Why Panera’s ‘No-No List’ Is A Terrible Thing


Panera Bread just made a rather splashy announcement that it’s getting rid of about 150 ingredients by the end of 2016. And most of them are things you’ve probably never heard of. And it would be a great move… if it weren’t blatantly engineered to get publicity instead of making food healthier.

First of all, the list isn’t quite what it seems: If you look closely, about half of it is stuff Panera doesn’t even use in the first place. That should be your first warning sign this is a publicity stunt, not an attempt to improve public health. When you look at the ingredients being removed, there’s even more cause for concern.

Here’s a good example, and it’s one of the first on the list: Alum. Alum is used as a preservative, but it also happens to be in styptic pencils, depilatories, and other cosmetics. Basically, you rub alum on your skin all the time in much higher doses than you would ever actually eat.

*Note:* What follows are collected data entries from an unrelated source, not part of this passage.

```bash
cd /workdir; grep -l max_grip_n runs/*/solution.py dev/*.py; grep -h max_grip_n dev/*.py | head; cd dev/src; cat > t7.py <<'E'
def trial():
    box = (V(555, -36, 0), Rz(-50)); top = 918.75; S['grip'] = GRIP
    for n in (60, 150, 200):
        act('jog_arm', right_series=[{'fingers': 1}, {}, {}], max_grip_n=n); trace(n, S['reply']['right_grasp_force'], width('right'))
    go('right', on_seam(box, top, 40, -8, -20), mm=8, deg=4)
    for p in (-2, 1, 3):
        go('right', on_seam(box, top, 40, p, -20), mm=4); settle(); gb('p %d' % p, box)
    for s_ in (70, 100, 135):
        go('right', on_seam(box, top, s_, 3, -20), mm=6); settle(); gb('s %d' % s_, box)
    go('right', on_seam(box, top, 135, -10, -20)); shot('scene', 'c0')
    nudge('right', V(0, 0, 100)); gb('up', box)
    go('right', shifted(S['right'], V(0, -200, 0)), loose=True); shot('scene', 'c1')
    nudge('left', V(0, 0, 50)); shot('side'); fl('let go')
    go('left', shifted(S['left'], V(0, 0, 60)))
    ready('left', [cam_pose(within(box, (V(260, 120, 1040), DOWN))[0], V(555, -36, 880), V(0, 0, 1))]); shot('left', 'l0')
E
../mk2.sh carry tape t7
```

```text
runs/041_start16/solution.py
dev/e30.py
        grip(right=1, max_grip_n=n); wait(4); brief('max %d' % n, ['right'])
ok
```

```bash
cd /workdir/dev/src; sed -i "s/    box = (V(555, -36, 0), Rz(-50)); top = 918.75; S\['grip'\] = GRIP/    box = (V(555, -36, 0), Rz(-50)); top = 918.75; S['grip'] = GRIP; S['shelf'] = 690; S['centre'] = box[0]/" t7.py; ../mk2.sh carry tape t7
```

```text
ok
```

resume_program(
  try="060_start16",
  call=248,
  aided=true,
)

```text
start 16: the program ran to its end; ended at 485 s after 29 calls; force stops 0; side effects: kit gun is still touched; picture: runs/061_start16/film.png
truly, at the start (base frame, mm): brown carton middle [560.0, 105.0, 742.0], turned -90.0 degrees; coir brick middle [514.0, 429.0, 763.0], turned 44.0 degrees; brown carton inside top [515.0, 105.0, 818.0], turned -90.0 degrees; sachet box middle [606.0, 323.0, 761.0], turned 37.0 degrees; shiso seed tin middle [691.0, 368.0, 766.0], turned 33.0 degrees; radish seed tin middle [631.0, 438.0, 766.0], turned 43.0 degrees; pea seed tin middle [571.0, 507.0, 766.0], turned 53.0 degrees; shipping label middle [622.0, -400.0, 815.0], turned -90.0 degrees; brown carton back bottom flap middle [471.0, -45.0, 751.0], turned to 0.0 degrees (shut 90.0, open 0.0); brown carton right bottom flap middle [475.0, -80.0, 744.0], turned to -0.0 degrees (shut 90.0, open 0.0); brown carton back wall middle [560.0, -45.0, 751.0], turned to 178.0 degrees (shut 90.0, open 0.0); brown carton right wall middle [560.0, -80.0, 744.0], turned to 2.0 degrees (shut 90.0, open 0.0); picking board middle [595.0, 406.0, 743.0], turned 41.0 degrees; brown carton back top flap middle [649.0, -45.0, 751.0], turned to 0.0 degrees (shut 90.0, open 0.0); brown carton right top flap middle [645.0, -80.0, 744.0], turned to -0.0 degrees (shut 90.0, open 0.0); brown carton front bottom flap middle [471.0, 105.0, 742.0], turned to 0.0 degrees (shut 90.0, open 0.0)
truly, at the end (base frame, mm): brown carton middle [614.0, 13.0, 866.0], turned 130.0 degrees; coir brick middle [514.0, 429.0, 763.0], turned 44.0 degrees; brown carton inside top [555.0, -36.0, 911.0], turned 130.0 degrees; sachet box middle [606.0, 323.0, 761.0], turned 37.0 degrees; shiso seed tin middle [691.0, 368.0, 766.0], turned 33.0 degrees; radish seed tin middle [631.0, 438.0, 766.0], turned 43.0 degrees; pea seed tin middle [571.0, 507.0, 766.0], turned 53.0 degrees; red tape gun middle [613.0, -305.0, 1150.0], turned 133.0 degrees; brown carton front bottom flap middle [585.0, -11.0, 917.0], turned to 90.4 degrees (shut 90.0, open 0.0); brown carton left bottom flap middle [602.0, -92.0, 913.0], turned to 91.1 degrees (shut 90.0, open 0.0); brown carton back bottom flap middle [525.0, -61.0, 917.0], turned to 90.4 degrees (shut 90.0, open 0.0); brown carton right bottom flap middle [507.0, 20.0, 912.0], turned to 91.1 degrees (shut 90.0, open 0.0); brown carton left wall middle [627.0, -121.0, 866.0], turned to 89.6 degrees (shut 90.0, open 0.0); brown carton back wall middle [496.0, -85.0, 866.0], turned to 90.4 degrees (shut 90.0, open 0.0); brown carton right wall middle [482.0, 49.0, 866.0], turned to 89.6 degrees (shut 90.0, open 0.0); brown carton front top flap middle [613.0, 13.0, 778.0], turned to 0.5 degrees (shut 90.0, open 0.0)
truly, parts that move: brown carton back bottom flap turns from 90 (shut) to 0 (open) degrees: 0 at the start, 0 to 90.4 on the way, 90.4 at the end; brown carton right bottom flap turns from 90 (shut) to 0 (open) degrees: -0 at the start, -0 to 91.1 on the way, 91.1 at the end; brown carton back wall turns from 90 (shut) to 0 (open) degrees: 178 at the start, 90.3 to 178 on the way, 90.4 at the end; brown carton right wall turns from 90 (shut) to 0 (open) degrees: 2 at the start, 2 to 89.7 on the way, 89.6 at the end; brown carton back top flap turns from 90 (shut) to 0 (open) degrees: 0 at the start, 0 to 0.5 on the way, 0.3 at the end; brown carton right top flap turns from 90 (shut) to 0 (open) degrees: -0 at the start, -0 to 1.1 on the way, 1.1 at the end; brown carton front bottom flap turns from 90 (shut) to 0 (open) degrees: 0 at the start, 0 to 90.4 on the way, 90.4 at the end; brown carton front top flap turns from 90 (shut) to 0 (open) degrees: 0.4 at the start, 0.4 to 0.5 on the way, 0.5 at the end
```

Or how about butylated hydroxyanisole, or BHA? It’s an antioxidant used to keep fats from going rancid, and it’s a boogeyman among the eating-natural set, because they think it causes cancer. This is based on the fact that science has found that it, uh, doesn’t cause cancer in humans. In fact, in mice, it may have the opposite effect. Essentially, science has found you should not eat huge amounts of BHA, more than you would ever consume in the course of your natural life, if you are a hamster.

Even worse, in some respects, is the stuff they don’t use. Take lard: It’s actually a lot better for you than, say, butter. Lard has less saturated fat and more monounsaturated fat (i.e. the fat you want to eat when you eat fat) than butter. Lard is not health food by any stretch of the imagination, but as fats you cook with go, it’s probably the last thing you want to throw out of the kitchen if you’re health-conscious.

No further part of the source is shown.